Q : You have 145 albums, thousands of concerts to your credit. From movies to television commercials you have done it all. You are composing music, teaching it at Princeton, then travelling all the way from Manipur to Ukraine. Having achieved all of this, what's the next big challenge for you?
A : As you just mentioned, finding those musical voices is the big challenge. I want to find more voices from India. I take pride in being an Indian and in all things Indian. I brought Vinayak Ram to America, to Europe and introduced him to the world as a great percussionist from South India. I brought his son Selva Ganesh and many other drummers who I found in so many parts of India right from the South to the East. I am looking for more talents like them. I believe the drum culture hasn't been explored fully. We have been so tied up in sarods, sitars and violins that we haven't fully explored our drum culture. I feel that's what I want to do: discover it, explore it, find it and expose listeners across the world to it. I hope that will create a whole new way of looking at it.
Q : I know we are running out of time, but I'd like to quickly get an answer to this one....

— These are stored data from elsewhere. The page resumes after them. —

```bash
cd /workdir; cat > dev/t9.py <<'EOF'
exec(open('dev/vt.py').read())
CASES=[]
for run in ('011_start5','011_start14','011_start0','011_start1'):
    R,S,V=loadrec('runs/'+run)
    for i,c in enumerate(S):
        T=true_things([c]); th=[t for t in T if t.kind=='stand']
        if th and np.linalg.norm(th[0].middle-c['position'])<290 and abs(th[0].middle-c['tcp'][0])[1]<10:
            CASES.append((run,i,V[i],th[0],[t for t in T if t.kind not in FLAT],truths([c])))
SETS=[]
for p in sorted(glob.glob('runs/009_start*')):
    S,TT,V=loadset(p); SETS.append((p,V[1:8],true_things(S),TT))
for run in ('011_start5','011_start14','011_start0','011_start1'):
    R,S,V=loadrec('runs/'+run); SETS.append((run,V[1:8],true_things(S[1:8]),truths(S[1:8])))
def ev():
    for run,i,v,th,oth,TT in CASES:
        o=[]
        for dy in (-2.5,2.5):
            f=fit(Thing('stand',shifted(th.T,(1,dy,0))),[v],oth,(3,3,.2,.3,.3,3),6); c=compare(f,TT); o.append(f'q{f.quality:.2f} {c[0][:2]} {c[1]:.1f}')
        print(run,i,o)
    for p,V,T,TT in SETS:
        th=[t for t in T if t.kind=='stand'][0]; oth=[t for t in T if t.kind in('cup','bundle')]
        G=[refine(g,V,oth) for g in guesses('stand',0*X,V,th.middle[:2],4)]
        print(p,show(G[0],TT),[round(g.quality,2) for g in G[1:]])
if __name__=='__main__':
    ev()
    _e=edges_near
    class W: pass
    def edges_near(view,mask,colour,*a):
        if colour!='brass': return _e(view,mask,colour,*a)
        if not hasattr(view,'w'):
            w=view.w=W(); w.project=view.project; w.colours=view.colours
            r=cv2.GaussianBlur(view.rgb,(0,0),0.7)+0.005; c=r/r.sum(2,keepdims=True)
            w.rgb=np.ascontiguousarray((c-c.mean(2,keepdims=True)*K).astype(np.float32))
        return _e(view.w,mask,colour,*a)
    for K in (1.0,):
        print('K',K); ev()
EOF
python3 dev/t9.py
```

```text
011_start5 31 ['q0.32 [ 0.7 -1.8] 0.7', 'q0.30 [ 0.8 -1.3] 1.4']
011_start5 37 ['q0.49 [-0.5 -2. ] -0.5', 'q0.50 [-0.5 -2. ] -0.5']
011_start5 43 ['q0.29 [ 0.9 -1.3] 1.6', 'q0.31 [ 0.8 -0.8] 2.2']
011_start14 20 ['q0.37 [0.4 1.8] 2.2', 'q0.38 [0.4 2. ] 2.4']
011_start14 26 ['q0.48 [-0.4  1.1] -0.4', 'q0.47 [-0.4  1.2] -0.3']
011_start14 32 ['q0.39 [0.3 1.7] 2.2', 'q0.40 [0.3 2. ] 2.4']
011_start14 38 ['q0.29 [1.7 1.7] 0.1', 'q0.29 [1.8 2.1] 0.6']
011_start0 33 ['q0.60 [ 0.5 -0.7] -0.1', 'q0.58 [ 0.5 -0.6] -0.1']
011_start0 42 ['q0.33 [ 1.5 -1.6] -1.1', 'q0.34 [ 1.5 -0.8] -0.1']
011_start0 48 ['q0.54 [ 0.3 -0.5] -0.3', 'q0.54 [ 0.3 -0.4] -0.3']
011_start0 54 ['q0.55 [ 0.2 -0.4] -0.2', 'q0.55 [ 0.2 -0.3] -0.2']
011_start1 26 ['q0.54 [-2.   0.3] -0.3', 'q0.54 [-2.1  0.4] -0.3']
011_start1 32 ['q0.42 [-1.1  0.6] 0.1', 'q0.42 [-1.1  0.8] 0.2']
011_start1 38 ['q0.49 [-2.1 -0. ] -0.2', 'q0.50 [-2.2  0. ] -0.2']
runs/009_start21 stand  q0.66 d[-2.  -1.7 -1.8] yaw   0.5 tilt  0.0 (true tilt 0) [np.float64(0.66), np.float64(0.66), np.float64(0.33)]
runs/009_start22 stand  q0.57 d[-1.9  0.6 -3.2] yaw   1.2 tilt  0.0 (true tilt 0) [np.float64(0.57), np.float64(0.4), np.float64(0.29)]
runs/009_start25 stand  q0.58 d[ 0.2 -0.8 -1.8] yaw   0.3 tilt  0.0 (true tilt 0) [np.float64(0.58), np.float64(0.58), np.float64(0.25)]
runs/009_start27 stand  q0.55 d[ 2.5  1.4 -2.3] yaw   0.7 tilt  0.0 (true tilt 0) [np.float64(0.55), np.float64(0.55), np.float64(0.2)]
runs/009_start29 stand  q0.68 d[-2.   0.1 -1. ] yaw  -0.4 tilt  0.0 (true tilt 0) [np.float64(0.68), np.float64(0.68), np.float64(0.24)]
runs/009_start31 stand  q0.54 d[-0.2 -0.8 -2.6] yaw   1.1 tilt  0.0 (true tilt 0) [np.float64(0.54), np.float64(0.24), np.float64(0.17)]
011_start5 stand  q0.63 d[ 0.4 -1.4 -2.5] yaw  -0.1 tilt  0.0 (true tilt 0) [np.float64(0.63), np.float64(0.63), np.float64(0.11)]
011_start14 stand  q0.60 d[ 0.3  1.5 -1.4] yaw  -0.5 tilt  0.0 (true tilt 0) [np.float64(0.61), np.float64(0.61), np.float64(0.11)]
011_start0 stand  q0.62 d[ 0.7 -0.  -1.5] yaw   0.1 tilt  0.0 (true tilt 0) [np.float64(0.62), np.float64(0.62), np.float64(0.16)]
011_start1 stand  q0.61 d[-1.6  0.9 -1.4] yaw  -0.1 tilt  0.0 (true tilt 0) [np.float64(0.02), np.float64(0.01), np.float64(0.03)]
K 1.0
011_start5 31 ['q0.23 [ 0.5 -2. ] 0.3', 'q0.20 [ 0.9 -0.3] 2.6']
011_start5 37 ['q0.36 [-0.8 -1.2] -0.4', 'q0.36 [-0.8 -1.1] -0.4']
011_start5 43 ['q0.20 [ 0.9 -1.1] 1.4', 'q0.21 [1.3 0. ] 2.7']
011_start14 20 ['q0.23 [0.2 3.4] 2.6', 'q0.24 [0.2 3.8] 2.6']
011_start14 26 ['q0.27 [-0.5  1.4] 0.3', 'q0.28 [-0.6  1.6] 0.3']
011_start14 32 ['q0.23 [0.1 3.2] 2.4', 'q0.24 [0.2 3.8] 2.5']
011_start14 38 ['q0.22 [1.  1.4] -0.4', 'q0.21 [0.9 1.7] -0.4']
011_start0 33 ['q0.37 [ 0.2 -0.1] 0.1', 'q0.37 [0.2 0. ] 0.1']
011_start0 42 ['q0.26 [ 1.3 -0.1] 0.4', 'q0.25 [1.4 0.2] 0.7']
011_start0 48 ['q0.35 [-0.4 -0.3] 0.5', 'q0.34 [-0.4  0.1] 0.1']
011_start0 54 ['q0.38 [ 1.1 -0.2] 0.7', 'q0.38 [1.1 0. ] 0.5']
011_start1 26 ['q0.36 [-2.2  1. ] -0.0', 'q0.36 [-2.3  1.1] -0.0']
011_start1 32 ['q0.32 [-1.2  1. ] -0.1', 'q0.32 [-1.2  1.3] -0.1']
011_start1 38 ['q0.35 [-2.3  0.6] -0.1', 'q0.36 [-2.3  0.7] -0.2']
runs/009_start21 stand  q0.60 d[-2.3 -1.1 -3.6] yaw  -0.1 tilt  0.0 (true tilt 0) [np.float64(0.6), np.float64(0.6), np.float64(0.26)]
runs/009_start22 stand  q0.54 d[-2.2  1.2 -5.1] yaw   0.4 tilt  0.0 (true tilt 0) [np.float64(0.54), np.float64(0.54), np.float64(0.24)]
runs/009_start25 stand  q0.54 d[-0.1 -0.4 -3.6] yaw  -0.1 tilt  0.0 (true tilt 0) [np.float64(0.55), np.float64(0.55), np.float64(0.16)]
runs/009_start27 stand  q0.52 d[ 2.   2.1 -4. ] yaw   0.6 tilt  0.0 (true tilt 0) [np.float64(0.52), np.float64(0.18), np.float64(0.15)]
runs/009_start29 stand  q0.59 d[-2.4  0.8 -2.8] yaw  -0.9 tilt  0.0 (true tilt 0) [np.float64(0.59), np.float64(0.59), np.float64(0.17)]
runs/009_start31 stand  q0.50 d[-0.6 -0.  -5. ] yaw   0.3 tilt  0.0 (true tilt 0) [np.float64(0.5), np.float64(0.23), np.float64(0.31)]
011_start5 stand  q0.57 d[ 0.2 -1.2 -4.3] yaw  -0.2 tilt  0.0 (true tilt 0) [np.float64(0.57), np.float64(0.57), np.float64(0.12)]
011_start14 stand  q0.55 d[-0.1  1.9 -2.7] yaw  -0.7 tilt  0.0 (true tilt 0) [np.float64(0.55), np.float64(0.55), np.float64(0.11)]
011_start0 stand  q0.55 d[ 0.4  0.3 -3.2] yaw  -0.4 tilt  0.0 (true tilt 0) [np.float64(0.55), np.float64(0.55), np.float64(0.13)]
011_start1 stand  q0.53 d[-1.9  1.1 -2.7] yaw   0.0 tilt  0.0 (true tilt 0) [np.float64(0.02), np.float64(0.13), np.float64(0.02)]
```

You usually go to a concert without a script of sorts, there are no rehearsals
Zakir (interrupts and laughs) Sounds like a Bollywood movie, doesn't it?
Q : Absolutely. Now when you perform in say Tokyo or Singapore or Mumbai or Dubai, how do you gauge the audience reaction and give them what they want?
A : Indian music is a very interactive form of music, so within the first five minutes we know what the listeners want. Eye contact with the audience helps determine what the audience wants. In India, we don't have to worry about that. There we get connoisseurs and students of Indian music, whereas when we perform abroad, we establish a connection with the audience and then experiment with the style.
Q : I assure you this is the very last one - would you also say there is this universal sound of music that audiences everywhere respond to?
A : I think the universal sound is the throb of the rhythm, everything else just sits on top.